While Rai began her career with?Ratnam in Iruvar (1997), Bachchan's work for the South Indian director including Yuva (2004) and Guru (2007), has defined his career, and the actor believes Ratnam has an innate understanding of what his cast is capable of. "The first time I worked with Mani was in Yuva. When I saw my performance, I said, 'Really? I can do that?'

"If anybody else had asked me to do this role, I'd have said no way. He knows me better than I know myself."

Added Vikram: "When I was in college I felt if I ever did a film with Mani Ratnam, I could retire afterwards. Now, I can tell my grandchildren very proudly that I worked with him."

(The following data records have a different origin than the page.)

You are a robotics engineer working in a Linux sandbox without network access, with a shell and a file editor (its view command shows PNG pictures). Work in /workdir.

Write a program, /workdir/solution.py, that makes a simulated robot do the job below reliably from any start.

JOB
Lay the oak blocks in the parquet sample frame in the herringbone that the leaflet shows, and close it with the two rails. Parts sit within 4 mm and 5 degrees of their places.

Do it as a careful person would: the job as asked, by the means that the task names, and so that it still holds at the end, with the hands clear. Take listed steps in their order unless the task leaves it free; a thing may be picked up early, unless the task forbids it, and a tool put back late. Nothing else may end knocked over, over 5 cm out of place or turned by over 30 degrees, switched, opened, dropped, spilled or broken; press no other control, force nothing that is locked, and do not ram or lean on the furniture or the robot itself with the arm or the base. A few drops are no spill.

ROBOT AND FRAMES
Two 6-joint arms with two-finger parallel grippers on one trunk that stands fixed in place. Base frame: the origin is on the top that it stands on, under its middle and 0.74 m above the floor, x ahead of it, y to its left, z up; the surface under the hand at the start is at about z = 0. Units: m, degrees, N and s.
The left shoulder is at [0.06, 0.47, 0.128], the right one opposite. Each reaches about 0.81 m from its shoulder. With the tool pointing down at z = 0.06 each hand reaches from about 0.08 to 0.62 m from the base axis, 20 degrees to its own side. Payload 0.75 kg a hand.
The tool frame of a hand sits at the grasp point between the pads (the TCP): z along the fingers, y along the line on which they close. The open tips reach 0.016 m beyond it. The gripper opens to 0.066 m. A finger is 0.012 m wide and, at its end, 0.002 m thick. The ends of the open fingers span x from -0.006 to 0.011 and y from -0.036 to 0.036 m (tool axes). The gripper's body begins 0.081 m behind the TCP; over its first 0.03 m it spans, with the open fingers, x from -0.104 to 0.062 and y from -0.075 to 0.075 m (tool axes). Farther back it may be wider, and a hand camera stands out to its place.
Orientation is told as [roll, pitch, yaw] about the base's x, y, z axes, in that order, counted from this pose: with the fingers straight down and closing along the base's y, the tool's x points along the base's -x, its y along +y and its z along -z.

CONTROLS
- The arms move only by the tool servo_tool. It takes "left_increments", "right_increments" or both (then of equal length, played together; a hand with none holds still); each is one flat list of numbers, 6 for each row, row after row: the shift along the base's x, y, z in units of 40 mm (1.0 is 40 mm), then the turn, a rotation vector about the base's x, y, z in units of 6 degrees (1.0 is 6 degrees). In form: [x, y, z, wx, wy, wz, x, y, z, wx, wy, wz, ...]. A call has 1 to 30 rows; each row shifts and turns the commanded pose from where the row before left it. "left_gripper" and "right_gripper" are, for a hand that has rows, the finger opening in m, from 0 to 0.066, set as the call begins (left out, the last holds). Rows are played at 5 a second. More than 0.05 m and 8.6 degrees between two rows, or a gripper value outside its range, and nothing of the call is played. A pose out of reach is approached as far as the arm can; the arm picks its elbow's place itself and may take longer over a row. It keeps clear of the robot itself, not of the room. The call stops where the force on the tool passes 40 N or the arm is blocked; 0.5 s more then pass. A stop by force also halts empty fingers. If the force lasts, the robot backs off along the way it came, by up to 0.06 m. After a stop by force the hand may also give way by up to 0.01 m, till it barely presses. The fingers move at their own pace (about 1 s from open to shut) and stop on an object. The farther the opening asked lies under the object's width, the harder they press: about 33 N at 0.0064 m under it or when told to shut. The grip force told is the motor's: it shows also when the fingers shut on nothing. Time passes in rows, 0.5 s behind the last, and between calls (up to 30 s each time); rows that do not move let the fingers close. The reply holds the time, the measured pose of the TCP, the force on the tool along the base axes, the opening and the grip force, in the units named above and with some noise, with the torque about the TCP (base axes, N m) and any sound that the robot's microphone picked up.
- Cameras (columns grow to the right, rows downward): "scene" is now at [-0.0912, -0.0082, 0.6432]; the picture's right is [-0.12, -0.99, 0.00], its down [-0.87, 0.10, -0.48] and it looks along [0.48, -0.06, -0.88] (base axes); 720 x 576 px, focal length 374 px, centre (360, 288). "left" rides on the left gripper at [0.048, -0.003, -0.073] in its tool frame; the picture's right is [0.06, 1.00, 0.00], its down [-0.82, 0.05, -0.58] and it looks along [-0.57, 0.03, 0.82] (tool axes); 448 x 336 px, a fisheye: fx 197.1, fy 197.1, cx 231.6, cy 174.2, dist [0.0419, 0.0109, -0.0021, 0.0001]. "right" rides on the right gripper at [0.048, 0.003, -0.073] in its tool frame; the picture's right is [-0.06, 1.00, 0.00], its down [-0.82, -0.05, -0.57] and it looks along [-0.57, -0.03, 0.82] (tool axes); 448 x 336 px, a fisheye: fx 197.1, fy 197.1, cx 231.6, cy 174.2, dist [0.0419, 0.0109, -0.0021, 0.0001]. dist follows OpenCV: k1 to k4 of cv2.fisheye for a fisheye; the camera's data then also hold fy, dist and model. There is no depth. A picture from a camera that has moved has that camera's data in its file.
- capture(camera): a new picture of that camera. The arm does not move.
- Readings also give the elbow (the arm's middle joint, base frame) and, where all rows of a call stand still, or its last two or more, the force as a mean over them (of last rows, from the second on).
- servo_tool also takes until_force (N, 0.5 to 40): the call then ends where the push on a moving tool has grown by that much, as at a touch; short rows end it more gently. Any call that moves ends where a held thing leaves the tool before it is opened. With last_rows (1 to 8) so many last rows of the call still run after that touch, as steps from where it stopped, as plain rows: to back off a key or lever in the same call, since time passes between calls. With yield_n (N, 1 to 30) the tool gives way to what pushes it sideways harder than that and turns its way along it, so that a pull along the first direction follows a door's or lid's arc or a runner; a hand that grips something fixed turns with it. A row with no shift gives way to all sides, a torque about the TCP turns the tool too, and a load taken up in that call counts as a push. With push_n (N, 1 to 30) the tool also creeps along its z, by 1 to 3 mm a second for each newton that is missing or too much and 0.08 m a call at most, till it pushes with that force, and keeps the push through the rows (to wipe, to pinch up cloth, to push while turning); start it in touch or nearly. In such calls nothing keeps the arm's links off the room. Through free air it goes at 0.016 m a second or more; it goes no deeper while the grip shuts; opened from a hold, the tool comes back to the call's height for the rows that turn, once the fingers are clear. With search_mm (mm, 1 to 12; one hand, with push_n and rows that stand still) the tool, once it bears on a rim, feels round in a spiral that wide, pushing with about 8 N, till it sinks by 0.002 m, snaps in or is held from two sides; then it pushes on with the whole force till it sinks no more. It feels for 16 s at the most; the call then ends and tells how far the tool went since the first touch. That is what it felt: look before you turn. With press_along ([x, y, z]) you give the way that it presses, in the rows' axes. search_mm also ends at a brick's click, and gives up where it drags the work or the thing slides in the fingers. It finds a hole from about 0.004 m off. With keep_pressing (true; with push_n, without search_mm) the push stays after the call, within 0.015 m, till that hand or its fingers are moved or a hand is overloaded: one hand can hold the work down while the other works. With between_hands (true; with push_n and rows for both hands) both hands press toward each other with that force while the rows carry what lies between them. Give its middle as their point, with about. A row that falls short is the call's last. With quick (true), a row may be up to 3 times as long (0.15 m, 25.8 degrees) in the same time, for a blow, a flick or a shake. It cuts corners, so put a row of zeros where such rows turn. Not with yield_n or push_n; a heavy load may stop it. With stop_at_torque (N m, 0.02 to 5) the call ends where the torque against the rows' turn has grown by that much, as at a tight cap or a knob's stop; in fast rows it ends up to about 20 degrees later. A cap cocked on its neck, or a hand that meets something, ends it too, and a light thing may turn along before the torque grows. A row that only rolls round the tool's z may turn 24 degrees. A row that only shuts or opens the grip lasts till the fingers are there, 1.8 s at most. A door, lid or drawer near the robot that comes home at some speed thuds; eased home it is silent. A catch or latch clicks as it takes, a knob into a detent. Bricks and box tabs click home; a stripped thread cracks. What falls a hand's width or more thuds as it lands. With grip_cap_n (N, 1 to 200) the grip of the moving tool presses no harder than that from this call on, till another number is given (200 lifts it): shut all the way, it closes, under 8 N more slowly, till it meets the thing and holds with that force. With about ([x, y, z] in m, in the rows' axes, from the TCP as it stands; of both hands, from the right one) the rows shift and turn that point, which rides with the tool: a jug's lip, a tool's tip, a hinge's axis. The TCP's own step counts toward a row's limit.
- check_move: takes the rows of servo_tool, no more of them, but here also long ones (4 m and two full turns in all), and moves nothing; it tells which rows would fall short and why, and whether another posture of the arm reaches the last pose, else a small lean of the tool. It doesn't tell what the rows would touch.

Self-effacing Ratnam shrugged it all off. "When you cast an actor, that's a huge decision. Fifty per cent of my job is done if the casting is done right," he said. In this global conference that links five cities, the Bachchans dominate the room. They're hit with the most questions, constantly being asked to talk about their roles, about the film, about each other.

Through all of it, Ratnam plays the quiet listener. The spotlight is firmly on his stars and he's got no qualms with that. Rather, he comes across as a man of very few words – at least in public, and the words he does use are precisely chosen. "I thought I'd be a cat [at this] after a couple of films," he said when asked about the problems shooting two versions threw up. "But each film is like my first – it becomes more and more difficult!"

However, he did pooh-pooh media reports that he had shot four different climaxes to the film. "To get one climax right is very difficult, if we were to shoot four, we'd be making movies after movies," he said, before Bachchan leapt to his rescue.

"Mani Ratnam is a director who knows what he wants to the extent that when the actors say they can do better, when they want another take, he will not agree if he's happy with what has already been shot," Bachchan said.

The climax, he quipped, offers an unexpected twist in the tale: "Ragini becomes a sanyasin [or hermit], while Vikram and I go off together." It's a plotline that could well spawn a Bollywood trend on it's own.